Jobs Do Grow on Trees?
The grass will soon get greener for some people in need of skills and steady jobs. The Department of Labor awarded $150 million in "Pathways Out of Poverty" grants this week focused on getting low-income people into green jobs.
The 38 local organizations that got the green jobs training grants have been asked to focus their efforts in areas where at least 15% of the population lives below the poverty line. Outreach will focus on the already unemployed, people with criminal records and those who didn't finish high school. These positions in the "green economy" include work like installing solar panels and winterizing homes. It's a great idea, though $150 million is such an infinitesimal drop in the bucket that it won't do much to improve dismal job numbers.

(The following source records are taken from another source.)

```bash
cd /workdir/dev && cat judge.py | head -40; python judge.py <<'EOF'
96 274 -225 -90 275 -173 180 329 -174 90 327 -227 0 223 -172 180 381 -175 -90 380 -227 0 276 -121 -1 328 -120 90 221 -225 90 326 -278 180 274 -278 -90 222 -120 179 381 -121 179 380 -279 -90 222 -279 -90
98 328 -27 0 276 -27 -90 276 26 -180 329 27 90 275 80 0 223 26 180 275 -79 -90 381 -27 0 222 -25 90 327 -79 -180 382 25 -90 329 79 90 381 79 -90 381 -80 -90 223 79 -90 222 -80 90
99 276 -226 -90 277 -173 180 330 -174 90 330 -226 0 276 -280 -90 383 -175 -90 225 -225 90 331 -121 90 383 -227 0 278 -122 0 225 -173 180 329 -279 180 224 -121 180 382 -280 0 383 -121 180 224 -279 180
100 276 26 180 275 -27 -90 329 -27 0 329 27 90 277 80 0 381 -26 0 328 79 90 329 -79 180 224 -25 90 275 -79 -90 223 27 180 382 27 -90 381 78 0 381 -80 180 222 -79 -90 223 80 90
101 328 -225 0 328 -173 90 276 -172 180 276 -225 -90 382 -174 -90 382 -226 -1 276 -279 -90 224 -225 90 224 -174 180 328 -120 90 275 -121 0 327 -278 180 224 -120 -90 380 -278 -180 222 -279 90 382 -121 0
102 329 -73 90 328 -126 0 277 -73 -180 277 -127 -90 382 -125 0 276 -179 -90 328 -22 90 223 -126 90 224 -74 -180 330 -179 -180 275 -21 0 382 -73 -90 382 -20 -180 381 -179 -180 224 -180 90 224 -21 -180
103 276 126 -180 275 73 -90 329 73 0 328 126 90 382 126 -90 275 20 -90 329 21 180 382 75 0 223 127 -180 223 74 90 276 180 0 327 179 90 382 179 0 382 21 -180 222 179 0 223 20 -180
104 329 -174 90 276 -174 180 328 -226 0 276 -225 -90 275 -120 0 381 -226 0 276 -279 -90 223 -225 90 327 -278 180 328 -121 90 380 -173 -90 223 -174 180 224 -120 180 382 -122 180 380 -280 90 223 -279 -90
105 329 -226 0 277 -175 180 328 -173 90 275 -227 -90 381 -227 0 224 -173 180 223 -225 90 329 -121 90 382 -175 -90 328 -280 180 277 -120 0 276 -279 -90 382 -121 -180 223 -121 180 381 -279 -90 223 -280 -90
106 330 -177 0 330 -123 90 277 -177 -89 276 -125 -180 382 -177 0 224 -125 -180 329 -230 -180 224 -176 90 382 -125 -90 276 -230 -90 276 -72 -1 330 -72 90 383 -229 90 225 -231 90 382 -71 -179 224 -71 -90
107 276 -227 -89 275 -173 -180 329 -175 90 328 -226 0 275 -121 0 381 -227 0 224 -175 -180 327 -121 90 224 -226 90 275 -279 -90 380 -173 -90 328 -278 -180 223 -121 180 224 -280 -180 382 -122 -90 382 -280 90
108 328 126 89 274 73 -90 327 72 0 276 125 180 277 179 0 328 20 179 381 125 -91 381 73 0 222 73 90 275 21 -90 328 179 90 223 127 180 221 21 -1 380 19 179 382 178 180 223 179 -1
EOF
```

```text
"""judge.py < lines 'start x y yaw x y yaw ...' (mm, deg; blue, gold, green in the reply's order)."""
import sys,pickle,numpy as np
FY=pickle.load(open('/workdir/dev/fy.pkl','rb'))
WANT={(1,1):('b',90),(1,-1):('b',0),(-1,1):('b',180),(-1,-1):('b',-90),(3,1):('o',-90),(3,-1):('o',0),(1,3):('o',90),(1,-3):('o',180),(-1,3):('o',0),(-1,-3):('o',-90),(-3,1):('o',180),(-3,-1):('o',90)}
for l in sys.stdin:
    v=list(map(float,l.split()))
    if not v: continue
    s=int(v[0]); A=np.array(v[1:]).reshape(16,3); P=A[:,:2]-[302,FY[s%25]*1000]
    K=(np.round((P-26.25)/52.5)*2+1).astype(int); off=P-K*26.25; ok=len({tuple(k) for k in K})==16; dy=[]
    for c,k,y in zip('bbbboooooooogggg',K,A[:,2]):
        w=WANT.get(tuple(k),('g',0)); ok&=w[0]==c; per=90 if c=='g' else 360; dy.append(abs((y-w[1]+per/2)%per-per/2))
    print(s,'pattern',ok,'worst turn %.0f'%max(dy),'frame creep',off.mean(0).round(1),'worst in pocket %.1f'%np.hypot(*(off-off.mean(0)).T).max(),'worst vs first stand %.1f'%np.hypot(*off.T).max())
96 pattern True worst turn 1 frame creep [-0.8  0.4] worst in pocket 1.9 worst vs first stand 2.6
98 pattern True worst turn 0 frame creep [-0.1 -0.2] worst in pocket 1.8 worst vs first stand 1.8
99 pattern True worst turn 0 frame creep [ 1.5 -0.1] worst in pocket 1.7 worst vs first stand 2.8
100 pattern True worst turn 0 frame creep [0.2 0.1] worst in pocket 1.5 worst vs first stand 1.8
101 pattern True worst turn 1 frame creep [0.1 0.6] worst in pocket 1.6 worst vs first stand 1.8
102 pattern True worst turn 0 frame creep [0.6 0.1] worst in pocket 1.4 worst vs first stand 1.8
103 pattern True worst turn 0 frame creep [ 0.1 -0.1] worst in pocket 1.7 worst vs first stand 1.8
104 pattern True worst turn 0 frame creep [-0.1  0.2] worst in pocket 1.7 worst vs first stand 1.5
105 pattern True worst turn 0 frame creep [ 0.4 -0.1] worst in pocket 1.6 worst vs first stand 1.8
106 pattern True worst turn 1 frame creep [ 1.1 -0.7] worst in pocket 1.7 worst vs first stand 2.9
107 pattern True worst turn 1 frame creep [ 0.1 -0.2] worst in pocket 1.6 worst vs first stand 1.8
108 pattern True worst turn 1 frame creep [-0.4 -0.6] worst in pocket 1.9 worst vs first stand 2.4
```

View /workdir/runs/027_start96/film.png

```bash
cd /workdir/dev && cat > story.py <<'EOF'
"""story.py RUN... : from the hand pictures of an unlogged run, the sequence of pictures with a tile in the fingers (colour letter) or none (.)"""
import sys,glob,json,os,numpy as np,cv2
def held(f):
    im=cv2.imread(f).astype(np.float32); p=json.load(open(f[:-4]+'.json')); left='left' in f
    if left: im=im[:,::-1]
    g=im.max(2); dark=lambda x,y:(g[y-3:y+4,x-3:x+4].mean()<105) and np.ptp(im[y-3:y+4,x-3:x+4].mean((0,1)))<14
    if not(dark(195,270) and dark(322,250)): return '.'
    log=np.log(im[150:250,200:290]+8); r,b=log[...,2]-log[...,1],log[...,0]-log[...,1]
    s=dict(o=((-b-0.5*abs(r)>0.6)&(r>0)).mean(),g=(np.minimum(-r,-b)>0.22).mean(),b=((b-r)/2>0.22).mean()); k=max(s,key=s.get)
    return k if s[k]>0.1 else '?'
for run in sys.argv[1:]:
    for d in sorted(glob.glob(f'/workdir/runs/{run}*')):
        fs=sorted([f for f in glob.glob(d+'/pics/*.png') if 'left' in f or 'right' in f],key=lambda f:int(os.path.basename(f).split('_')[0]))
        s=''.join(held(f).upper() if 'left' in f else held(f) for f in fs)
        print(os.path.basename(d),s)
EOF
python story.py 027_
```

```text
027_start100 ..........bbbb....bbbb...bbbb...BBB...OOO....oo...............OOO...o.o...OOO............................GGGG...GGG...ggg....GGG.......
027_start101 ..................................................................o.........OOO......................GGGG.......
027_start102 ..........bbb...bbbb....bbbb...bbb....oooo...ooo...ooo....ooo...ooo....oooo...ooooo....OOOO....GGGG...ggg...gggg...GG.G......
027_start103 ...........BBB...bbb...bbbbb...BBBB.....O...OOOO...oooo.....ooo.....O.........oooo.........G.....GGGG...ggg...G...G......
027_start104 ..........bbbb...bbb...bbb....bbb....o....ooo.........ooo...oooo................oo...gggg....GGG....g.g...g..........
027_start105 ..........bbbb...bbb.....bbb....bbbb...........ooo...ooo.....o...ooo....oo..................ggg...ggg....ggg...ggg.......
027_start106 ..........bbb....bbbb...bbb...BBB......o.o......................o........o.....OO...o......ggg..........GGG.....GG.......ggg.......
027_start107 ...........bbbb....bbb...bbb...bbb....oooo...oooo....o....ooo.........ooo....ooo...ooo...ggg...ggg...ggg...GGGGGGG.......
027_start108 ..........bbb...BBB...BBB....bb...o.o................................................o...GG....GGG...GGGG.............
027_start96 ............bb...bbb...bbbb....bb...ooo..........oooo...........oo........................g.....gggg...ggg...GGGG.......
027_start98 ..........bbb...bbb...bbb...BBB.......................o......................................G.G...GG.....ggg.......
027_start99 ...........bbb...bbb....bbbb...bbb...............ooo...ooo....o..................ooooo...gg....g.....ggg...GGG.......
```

Green job creation has been a pet project of Labor Secretary Hilda Solis for years; from 2001 to 2009, she advocated for eco-employment as the U.S. representative for California's 32nd district. While in the House, she introduced the Green Jobs Act, which passed under a hostile administration. It's interesting that Solis didn't sit on the Labor Committee in Congress. Instead, she served on the Energy and Commerce Committee, the Natural Resources Committee and the Select Committee on Energy Independence and Global Warming. Her parents, immigrants from Nicaragua and Mexico, were assembly line workers and union supporters.